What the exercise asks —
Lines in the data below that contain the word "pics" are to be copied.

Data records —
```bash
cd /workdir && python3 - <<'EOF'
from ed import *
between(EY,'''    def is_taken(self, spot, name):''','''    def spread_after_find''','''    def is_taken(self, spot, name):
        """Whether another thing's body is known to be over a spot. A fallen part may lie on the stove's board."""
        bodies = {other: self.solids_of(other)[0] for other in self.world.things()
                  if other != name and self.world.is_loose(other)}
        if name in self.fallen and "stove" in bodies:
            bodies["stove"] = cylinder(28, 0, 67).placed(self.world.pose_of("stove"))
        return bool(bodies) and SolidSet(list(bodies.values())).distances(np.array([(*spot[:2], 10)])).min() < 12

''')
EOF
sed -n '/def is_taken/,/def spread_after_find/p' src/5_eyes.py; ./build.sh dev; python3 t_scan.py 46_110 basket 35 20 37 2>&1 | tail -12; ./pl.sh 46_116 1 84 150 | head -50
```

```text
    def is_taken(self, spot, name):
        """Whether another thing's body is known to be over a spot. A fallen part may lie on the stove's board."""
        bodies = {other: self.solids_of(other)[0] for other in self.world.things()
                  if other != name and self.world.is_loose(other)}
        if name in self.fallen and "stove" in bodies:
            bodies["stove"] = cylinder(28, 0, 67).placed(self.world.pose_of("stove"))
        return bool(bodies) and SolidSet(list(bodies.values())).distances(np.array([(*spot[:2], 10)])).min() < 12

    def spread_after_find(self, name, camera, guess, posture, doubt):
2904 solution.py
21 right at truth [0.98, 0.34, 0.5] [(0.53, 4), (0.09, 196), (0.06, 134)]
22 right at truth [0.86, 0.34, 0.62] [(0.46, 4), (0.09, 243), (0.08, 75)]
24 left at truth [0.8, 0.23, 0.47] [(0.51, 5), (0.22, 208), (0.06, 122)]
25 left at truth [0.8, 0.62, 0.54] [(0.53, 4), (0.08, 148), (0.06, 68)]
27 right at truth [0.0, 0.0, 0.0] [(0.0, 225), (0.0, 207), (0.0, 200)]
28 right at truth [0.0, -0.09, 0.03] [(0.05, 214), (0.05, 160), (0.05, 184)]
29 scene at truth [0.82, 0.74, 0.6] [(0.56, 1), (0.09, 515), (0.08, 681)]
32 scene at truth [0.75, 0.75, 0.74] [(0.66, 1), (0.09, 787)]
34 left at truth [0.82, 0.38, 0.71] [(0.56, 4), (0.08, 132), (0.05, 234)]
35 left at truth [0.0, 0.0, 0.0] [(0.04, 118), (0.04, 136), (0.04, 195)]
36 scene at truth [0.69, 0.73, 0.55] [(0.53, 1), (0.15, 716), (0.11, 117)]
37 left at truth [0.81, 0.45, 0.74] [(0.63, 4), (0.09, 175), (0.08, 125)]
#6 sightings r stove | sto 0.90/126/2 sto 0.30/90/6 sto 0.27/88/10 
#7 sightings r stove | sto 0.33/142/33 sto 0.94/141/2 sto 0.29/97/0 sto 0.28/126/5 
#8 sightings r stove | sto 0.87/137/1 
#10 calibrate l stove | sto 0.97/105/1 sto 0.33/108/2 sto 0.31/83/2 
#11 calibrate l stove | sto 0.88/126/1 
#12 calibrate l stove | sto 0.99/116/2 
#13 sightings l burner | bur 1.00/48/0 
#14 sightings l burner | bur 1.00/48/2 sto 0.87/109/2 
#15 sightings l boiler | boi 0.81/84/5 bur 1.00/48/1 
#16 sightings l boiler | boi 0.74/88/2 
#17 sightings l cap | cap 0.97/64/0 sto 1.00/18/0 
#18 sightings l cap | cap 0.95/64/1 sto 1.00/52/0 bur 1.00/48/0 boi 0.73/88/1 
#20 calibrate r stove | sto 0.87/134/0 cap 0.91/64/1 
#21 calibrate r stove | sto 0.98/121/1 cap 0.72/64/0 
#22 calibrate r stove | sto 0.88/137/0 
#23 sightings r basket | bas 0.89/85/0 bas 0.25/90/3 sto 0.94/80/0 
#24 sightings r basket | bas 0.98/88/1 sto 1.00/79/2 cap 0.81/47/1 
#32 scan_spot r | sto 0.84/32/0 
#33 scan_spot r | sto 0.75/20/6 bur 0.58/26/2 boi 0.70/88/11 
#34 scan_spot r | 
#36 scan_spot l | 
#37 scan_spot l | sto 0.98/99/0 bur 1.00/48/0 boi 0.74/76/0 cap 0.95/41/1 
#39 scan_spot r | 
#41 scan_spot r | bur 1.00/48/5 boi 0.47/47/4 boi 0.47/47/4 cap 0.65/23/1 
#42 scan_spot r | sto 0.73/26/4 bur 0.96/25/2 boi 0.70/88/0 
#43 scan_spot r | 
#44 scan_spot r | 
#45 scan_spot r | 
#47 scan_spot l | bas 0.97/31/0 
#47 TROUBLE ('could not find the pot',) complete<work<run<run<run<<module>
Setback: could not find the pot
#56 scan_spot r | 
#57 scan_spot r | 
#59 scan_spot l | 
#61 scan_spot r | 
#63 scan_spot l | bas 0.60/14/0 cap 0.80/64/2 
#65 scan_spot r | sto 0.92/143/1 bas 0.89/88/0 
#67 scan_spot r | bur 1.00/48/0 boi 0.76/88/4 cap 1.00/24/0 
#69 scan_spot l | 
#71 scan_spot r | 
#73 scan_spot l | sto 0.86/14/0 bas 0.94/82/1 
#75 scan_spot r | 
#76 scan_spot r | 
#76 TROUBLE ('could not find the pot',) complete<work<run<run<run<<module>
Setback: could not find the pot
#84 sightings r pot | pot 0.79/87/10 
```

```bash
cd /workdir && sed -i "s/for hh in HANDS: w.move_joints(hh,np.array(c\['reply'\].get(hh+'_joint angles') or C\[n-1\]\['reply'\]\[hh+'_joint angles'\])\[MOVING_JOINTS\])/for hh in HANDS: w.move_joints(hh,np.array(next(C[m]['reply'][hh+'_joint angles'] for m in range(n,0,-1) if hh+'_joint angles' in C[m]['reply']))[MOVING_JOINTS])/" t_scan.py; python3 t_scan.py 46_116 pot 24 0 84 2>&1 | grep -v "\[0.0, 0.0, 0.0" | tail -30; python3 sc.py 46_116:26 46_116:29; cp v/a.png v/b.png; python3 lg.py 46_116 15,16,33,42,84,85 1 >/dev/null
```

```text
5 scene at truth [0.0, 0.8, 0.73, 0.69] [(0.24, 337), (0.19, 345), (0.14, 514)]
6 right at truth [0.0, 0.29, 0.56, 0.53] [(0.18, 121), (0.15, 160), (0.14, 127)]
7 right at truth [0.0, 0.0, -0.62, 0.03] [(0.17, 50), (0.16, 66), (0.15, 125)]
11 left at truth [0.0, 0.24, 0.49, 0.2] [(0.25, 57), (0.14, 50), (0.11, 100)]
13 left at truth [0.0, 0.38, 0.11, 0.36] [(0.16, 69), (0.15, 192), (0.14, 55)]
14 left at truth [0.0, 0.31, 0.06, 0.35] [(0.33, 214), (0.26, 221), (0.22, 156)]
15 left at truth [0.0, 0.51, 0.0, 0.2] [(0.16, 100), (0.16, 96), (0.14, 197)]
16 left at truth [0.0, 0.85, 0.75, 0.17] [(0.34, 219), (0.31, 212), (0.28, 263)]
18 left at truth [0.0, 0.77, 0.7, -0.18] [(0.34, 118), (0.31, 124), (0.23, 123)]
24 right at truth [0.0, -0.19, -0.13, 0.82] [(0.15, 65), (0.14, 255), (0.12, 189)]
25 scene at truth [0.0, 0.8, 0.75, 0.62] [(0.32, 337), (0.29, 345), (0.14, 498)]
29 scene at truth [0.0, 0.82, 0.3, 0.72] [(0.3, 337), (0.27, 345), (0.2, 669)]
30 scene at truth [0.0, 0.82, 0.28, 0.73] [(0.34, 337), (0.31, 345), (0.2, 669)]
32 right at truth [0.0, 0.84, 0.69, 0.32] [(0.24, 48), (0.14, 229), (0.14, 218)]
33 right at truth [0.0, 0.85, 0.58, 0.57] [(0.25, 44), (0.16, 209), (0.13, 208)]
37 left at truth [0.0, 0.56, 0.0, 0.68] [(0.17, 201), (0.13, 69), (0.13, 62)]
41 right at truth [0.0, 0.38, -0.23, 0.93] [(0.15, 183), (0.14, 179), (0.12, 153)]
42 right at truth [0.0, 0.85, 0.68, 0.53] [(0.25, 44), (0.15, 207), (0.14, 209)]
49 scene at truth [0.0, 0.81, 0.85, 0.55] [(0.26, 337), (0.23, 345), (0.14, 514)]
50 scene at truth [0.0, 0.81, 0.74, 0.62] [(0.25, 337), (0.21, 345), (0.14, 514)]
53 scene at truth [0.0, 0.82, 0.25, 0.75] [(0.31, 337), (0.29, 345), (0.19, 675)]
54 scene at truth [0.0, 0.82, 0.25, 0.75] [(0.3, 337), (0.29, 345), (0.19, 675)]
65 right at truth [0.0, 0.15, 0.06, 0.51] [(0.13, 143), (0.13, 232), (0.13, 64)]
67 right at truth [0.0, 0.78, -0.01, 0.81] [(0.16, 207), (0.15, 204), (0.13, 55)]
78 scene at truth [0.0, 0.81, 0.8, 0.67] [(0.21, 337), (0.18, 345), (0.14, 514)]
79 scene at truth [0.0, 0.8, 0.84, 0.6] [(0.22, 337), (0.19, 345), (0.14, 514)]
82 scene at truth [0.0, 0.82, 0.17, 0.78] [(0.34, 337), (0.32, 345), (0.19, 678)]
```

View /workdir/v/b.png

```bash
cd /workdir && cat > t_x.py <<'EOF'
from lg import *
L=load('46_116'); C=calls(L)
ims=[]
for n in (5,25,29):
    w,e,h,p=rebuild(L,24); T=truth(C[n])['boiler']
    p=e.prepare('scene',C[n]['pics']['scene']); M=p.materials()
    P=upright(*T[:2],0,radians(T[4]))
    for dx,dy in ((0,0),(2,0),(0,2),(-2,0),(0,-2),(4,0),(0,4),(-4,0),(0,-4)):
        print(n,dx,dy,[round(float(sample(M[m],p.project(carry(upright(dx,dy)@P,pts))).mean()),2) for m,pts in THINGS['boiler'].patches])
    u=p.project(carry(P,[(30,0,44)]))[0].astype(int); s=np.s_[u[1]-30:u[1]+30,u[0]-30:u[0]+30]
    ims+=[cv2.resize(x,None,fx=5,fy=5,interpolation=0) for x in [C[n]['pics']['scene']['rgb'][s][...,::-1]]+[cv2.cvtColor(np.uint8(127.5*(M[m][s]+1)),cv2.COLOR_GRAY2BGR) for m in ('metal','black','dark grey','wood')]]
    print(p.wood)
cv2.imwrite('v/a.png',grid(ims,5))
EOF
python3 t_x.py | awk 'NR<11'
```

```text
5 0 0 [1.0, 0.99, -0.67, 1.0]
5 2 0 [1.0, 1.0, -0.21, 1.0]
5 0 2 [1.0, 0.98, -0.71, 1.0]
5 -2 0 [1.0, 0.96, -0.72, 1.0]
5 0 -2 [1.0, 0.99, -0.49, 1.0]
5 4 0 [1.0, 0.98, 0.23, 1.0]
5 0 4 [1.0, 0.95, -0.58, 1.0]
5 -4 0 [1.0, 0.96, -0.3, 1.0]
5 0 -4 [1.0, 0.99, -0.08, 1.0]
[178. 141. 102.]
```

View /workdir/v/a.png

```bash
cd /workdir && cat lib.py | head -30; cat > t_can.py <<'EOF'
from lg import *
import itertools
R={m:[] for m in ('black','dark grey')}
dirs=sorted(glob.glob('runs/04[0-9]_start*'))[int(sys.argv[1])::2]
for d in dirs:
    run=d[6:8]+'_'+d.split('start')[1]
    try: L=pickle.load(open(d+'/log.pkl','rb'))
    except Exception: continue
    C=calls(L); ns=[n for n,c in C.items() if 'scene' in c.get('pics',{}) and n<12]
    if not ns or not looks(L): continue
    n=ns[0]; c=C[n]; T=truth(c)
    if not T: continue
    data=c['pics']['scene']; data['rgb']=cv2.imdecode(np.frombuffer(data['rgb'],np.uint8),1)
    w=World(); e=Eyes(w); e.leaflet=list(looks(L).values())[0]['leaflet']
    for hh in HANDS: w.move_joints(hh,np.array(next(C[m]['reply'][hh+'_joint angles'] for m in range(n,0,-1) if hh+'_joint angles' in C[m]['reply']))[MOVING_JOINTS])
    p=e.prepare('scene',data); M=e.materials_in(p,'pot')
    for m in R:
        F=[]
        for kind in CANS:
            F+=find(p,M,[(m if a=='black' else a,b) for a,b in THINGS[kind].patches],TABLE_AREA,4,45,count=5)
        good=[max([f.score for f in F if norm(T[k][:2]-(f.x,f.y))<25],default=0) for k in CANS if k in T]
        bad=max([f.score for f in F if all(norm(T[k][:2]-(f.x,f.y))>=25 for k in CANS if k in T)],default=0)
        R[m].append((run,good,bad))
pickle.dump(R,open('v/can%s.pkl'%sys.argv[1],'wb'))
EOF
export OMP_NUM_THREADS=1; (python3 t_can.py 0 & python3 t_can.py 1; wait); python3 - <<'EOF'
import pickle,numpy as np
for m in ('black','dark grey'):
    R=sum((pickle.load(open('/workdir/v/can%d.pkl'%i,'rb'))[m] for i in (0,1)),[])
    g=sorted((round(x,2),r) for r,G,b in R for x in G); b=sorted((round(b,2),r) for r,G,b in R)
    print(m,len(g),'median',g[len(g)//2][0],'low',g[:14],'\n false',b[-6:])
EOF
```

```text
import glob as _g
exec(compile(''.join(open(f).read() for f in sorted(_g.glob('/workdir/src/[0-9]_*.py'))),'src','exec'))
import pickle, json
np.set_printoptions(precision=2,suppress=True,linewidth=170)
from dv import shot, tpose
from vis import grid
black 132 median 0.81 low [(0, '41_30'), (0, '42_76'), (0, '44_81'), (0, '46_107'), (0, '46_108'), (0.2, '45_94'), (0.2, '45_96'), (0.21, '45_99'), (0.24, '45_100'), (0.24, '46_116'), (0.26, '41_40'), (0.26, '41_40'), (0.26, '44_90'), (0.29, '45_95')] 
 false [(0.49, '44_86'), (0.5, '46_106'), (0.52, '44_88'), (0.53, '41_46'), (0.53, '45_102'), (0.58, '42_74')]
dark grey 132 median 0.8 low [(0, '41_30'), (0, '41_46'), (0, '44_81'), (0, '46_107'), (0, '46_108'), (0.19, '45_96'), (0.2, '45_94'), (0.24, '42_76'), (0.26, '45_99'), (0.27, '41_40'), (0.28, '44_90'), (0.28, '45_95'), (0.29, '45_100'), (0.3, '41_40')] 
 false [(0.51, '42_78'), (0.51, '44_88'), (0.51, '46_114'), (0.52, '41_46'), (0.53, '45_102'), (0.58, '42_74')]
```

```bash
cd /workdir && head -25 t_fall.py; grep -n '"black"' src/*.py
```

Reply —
    p=e.prepare('scene',C[n]['pics']['scene']); M=p.materials()
    ims+=[cv2.resize(x,None,fx=5,fy=5,interpolation=0) for x in [C[n]['pics']['scene']['rgb'][s][...,::-1]]+[cv2.cvtColor(np.uint8(127.5*(M[m][s]+1)),cv2.COLOR_GRAY2BGR) for m in ('metal','black','dark grey','wood')]]
    C=calls(L); ns=[n for n,c in C.items() if 'scene' in c.get('pics',{}) and n<12]
    data=c['pics']['scene']; data['rgb']=cv2.imdecode(np.frombuffer(data['rgb'],np.uint8),1)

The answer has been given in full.